Loneliness is a feeling of lack of companionship. It is a common feeling and happens when we have a mismatch between the quantity and quality of social relationships that we have, and those that we want.
Loneliness can be transient that comes and goes or situational; for example only occurring at certain times like Sundays, or Christmas. Or loneliness can be chronic; this means someone feels lonely all or most of the time.
Loneliness is linked to social isolation but it is not the same thing. Isolation is objective whereby the number of contacts a person has can be counted.
One example of describing this distinction is that you can be lonely in a crowded room, but you will not be socially isolated.
This example also shows the close link and the difficulty of distinguishing loneliness and depression. Loneliness can be felt by people of all ages, but as one gets older, risk factors that might lead to loneliness slowly begin to increase and converge.
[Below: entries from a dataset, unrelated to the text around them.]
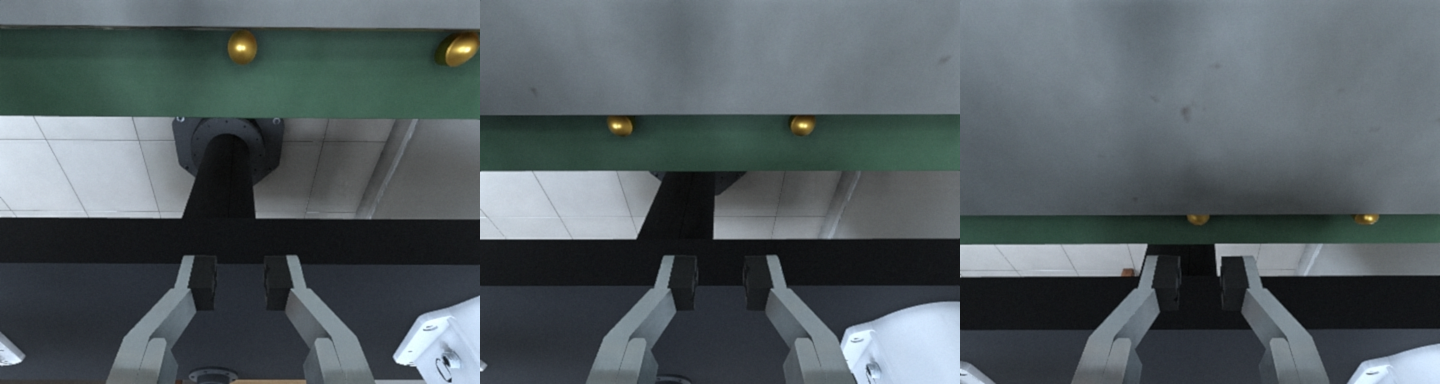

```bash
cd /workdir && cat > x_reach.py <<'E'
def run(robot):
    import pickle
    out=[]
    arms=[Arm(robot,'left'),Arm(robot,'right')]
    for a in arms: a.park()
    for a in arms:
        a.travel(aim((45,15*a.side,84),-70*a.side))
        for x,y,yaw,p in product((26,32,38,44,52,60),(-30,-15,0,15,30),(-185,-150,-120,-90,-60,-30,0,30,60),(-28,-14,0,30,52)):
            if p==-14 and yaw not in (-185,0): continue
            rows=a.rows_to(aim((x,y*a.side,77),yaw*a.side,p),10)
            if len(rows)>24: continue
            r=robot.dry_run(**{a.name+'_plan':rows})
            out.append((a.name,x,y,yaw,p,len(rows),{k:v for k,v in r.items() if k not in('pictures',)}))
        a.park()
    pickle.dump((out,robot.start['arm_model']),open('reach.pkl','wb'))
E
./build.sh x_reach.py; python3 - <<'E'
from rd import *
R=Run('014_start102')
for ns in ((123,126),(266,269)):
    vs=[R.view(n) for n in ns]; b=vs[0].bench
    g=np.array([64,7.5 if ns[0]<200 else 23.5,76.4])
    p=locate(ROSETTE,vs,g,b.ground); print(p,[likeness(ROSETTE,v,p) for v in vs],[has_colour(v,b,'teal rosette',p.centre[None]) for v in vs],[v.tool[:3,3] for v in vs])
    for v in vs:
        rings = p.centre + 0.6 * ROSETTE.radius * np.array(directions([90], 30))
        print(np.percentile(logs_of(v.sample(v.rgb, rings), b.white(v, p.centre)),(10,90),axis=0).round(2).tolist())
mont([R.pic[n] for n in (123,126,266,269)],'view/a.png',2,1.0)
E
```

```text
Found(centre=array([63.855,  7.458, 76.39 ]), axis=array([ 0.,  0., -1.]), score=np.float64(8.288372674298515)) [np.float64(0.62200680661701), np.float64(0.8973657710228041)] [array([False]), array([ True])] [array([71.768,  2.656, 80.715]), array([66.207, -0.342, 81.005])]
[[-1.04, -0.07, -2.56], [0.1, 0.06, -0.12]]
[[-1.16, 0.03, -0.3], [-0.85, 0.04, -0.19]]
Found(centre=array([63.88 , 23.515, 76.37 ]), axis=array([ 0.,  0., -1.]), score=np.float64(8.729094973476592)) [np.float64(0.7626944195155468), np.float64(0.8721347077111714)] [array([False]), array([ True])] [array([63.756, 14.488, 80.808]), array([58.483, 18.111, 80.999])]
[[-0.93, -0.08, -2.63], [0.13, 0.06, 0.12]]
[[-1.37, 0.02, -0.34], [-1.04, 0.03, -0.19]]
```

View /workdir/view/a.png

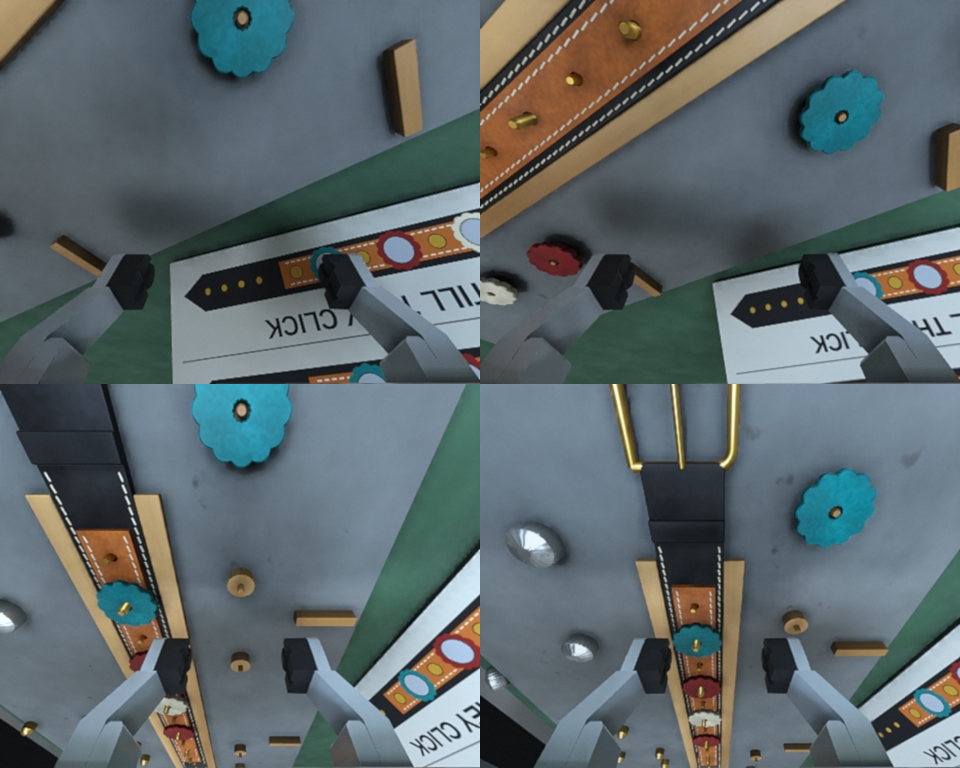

Such risk factors include: health problems, hearing or visual impairment, loss of mobility, lower income, bereavement, becoming a carer, giving up driving etc. But external factors play a role, too: fear of crime, constantly changing neighbours, lack of adequate meeting spaces etc.
Loneliness is a bigger problem than simply an unpleasant emotion. Research shows that lacking social connections is a comparable risk factor for early death like smoking 15 cigarettes a day. It increases the risk of high blood pressure and hastens the onset of disability. Loneliness puts individuals at greater risk of cognitive decline and increases the chance of developing clinical dementia. It makes one more prone to depression and loneliness coupled with low social interaction are predictive of suicide in older age.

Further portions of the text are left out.